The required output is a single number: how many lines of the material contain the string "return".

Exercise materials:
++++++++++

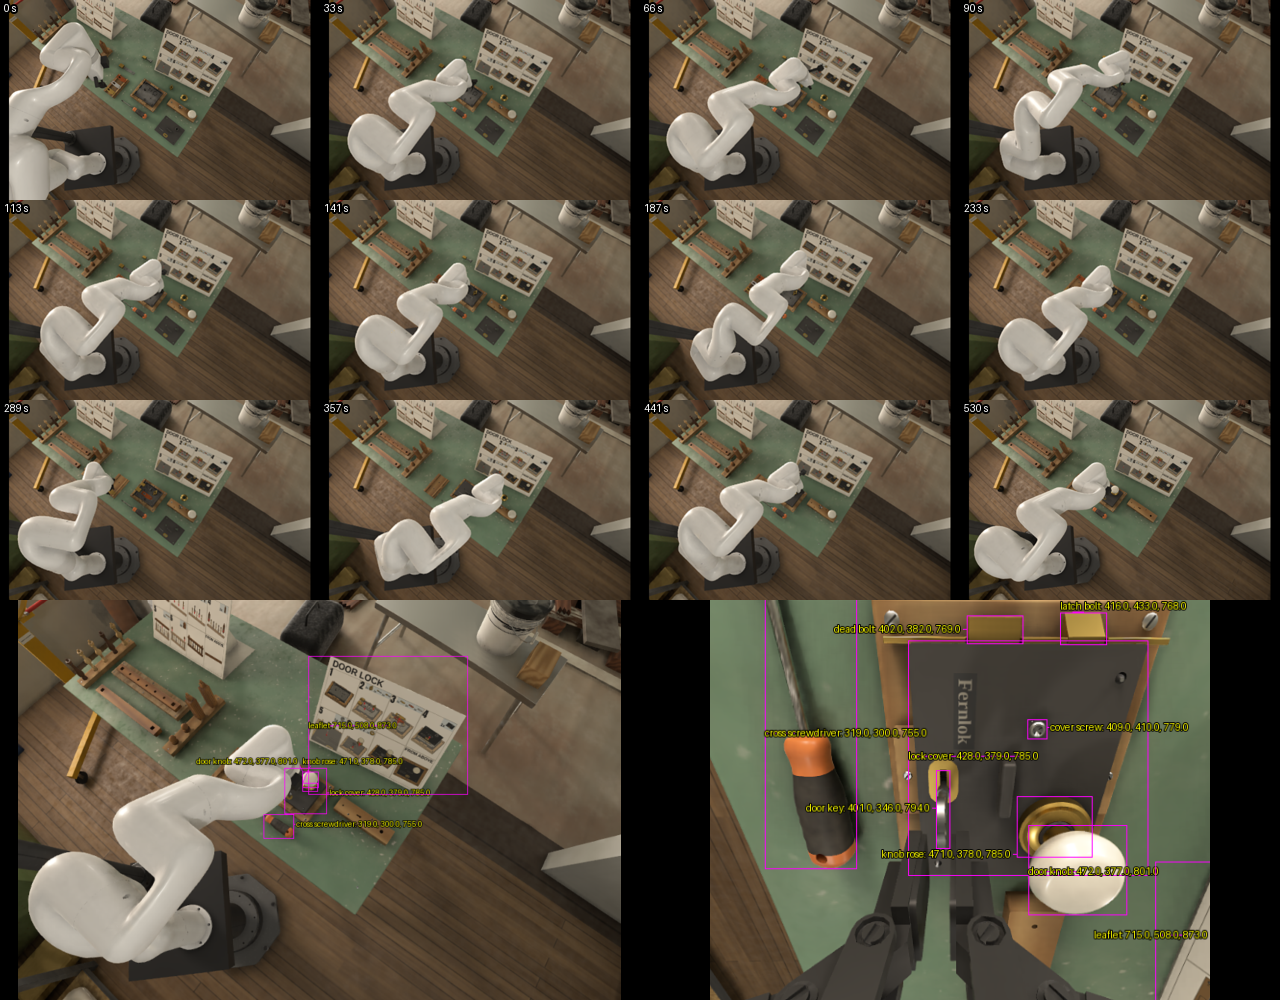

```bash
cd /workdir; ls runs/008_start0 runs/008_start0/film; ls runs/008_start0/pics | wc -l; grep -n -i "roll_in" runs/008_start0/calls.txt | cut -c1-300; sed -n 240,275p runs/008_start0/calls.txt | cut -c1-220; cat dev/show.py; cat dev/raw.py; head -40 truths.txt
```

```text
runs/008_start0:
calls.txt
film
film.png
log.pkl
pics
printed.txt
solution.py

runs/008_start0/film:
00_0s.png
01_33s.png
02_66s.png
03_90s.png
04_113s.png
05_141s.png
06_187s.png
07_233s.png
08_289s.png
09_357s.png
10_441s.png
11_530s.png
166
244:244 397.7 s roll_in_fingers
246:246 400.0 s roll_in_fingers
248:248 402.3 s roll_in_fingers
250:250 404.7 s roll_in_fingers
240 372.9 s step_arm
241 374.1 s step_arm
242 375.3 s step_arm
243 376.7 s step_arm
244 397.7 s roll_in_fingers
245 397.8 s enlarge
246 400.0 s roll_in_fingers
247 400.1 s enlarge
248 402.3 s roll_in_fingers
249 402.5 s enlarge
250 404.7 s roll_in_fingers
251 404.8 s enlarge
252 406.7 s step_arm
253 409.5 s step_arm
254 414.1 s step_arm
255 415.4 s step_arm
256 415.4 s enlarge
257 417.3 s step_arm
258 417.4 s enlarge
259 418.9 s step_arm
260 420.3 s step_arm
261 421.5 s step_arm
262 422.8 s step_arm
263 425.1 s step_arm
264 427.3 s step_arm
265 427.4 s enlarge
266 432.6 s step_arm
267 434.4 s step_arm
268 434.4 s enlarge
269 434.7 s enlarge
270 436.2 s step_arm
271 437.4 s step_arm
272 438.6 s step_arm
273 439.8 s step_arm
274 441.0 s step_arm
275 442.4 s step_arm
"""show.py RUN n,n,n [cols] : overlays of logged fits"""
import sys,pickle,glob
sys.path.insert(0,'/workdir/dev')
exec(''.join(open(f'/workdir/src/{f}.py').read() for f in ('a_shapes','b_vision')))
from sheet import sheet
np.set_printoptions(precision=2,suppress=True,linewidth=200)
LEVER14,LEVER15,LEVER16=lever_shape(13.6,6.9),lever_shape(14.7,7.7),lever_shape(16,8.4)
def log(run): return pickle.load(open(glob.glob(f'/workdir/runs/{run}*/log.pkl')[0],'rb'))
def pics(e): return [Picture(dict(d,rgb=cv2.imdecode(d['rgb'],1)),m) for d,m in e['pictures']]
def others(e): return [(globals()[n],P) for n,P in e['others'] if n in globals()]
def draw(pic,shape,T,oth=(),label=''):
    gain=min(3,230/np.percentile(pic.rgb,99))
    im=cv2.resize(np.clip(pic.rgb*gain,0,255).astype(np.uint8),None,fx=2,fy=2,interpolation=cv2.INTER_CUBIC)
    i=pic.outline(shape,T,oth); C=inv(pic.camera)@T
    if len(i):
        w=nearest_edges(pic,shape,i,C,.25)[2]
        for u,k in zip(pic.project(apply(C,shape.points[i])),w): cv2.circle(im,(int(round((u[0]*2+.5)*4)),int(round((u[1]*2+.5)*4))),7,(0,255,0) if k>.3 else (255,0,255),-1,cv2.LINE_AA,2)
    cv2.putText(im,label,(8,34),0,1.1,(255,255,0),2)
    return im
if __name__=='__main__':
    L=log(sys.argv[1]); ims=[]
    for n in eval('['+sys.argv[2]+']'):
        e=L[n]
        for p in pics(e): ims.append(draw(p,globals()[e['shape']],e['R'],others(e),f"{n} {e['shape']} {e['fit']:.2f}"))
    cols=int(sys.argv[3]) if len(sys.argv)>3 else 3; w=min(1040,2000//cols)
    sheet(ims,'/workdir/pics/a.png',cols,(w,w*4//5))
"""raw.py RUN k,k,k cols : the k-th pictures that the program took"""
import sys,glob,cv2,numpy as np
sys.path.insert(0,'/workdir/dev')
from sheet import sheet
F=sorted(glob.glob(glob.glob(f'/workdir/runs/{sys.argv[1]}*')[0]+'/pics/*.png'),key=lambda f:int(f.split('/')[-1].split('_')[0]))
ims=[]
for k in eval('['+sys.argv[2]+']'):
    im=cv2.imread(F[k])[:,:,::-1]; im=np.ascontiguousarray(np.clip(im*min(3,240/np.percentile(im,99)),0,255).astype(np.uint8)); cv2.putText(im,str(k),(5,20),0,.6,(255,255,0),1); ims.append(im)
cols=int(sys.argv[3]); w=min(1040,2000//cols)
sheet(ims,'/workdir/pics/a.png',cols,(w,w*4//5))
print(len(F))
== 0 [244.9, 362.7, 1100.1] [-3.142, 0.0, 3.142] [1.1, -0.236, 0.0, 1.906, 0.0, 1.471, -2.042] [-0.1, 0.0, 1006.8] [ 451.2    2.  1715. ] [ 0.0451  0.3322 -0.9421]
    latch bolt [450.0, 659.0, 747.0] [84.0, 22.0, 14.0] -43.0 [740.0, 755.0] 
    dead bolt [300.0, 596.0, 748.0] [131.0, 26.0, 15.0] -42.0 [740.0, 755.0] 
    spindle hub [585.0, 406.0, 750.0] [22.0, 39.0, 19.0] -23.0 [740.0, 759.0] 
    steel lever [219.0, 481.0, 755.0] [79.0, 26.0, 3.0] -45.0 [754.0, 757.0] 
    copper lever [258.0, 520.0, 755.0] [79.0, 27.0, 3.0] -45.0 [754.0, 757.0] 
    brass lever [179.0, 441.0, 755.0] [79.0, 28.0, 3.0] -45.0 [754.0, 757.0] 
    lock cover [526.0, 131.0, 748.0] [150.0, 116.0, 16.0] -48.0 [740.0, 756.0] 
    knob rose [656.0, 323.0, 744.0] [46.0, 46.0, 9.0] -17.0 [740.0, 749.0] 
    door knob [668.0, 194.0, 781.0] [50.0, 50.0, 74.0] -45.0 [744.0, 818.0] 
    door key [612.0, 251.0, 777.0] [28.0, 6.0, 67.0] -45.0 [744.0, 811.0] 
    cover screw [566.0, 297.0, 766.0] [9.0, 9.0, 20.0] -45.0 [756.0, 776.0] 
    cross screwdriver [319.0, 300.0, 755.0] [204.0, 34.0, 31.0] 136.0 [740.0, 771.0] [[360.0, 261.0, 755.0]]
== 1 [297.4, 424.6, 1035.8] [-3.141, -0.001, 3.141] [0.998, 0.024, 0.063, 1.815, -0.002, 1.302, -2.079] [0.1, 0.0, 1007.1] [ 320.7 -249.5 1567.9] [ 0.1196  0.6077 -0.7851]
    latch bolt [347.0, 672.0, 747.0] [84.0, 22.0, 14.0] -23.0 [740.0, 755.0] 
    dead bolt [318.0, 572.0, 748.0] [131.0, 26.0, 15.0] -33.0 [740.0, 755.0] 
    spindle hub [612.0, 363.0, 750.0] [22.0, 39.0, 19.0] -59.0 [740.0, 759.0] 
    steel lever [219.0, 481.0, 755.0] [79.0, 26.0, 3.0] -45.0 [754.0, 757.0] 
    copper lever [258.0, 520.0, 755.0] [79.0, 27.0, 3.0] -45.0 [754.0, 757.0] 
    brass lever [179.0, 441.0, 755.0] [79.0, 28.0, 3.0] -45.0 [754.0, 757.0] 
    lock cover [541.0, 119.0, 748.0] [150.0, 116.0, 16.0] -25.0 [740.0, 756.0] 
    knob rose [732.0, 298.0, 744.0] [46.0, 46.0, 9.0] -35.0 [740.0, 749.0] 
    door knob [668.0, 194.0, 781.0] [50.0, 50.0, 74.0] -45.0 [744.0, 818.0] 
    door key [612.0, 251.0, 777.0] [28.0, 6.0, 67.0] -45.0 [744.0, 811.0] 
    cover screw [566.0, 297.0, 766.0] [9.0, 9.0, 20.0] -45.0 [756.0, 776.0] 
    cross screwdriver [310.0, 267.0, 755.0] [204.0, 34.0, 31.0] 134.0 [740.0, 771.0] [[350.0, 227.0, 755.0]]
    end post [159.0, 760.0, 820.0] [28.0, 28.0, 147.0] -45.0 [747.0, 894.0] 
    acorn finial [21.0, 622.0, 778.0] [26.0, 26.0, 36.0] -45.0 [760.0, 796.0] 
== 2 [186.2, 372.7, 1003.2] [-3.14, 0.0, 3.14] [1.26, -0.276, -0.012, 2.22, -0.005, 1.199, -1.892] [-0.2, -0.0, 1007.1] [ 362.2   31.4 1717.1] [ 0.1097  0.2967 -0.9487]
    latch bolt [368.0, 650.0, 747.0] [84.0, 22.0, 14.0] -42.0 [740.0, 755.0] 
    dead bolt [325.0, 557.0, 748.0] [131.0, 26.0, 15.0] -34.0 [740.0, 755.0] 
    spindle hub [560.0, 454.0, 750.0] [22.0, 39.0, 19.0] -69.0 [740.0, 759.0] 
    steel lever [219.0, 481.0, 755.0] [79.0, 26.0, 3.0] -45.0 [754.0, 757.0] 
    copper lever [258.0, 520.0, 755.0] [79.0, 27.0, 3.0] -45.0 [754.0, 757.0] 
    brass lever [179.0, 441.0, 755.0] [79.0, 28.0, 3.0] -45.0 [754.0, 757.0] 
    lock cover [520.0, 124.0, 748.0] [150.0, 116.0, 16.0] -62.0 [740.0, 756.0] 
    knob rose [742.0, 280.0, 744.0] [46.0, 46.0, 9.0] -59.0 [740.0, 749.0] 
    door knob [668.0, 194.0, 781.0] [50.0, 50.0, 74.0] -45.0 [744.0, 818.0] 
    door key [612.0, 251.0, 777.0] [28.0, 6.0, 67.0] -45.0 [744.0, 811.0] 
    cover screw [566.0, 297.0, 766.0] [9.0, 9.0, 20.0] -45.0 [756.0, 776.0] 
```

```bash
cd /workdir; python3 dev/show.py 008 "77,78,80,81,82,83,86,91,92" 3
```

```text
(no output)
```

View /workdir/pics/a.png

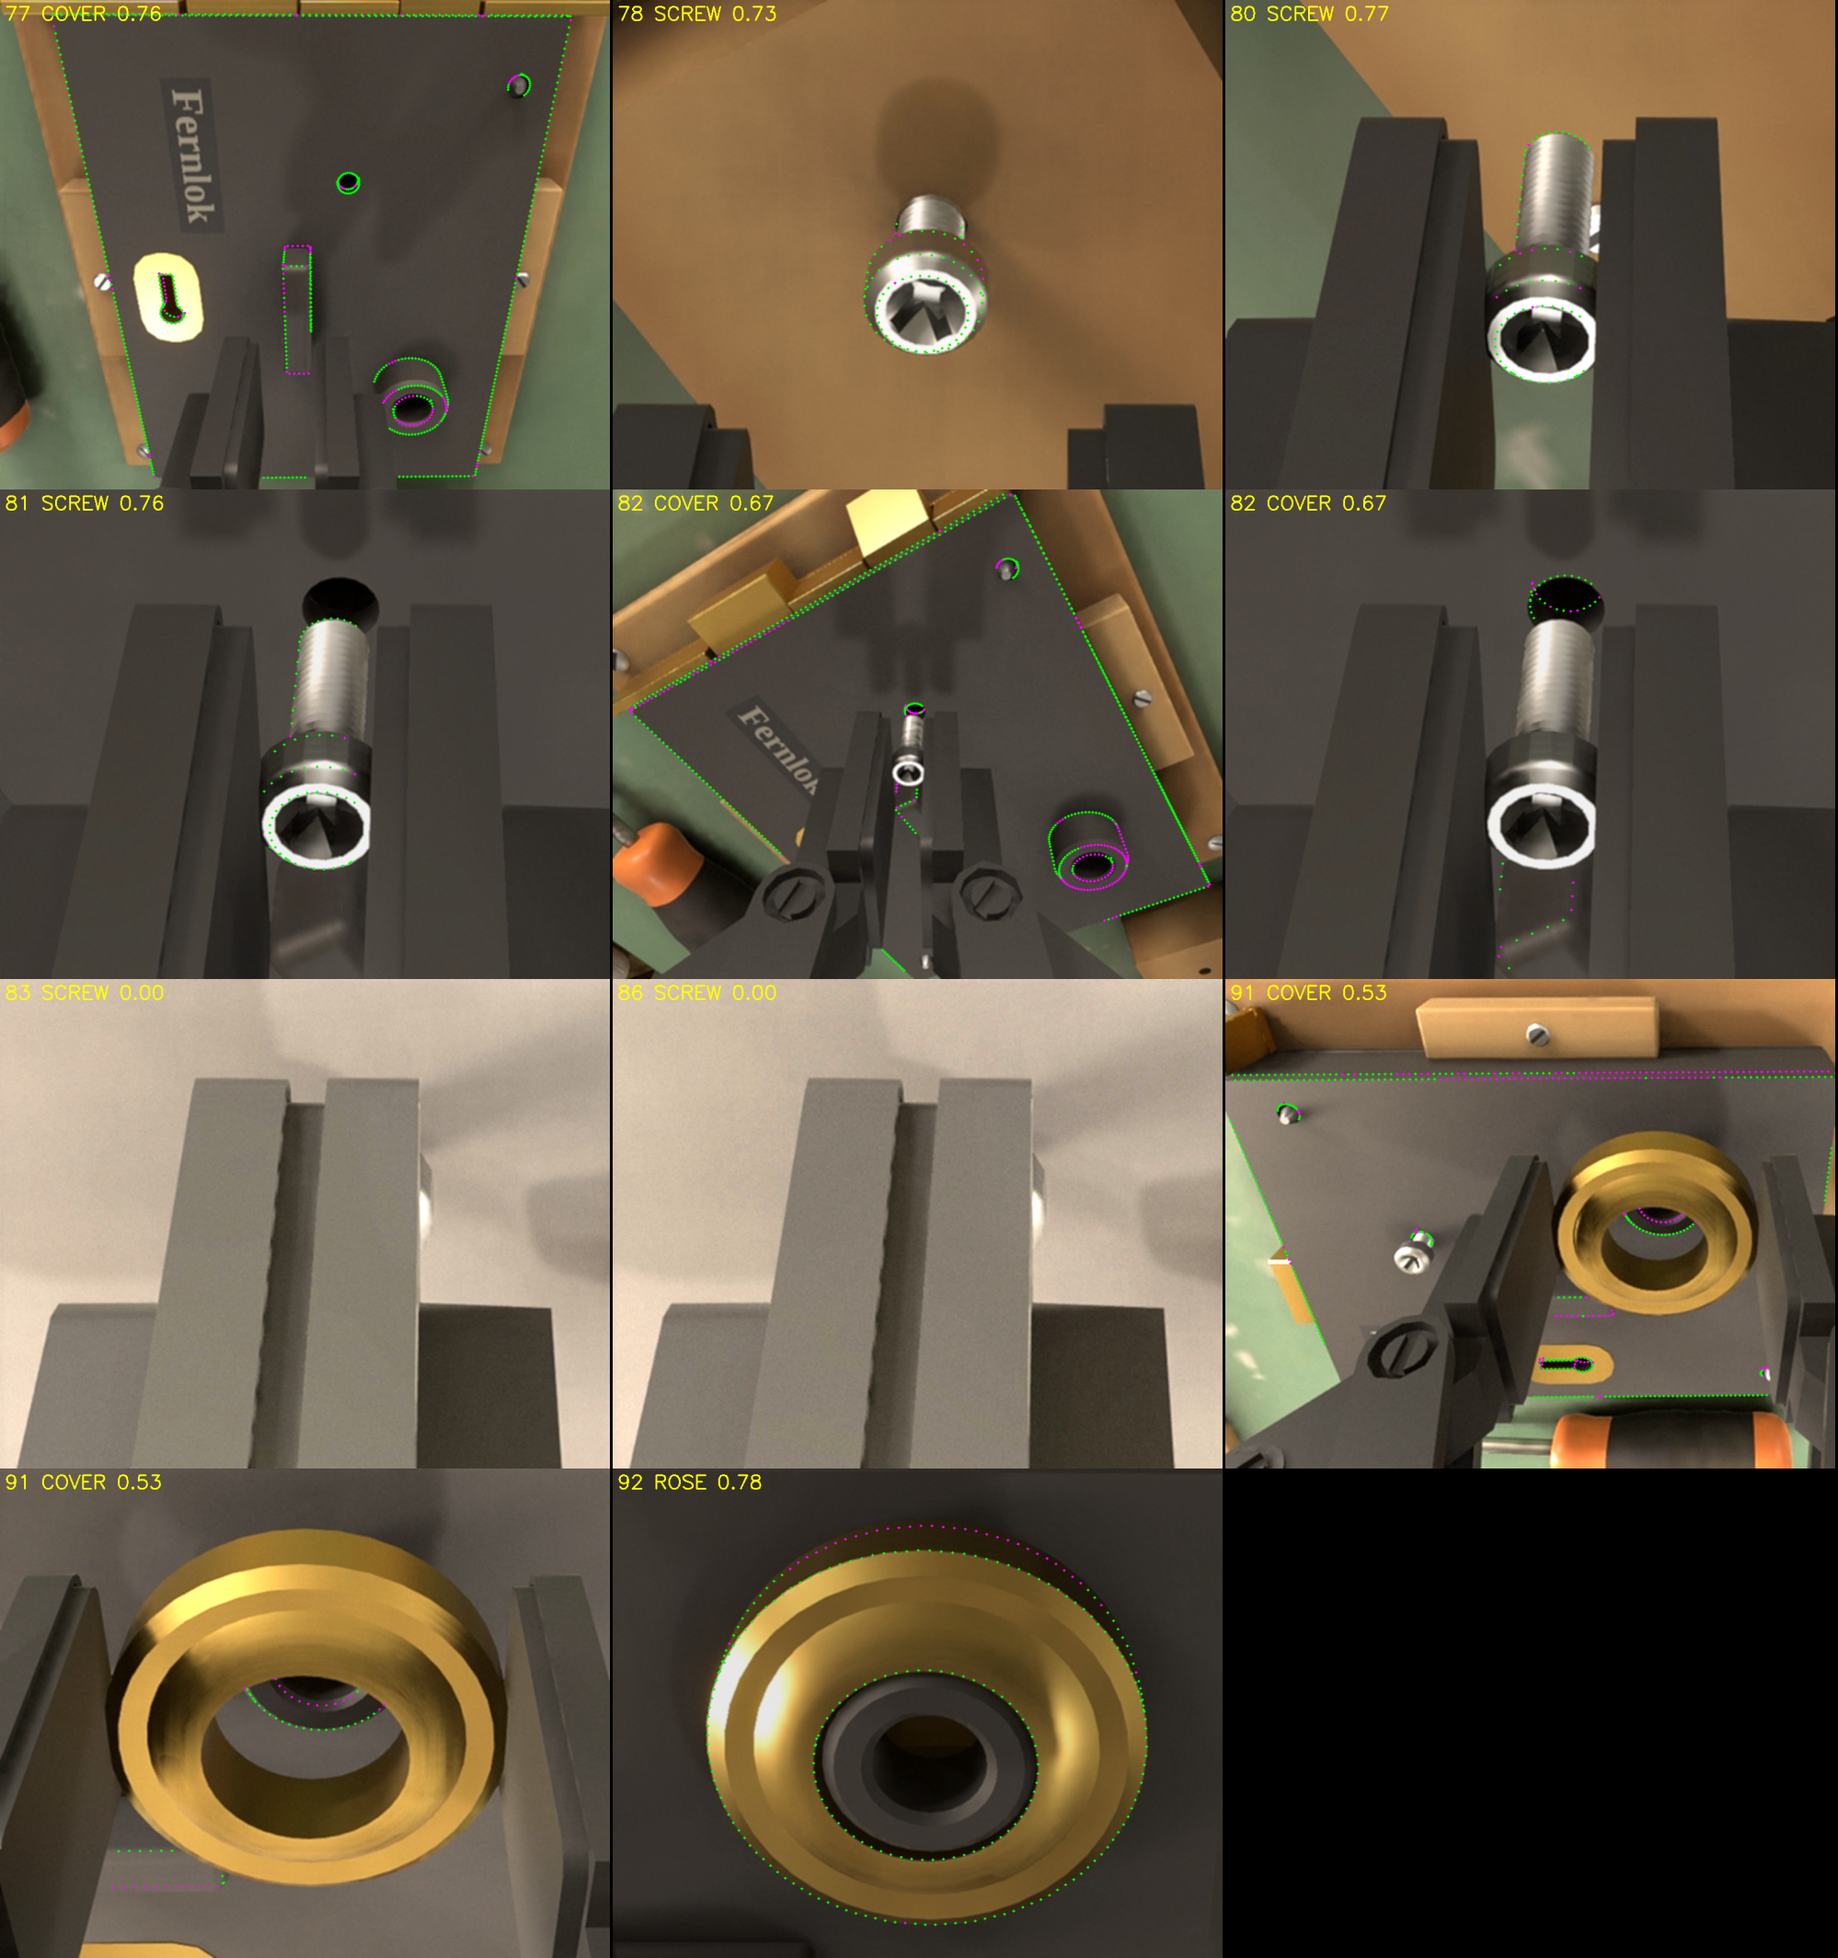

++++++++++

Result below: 4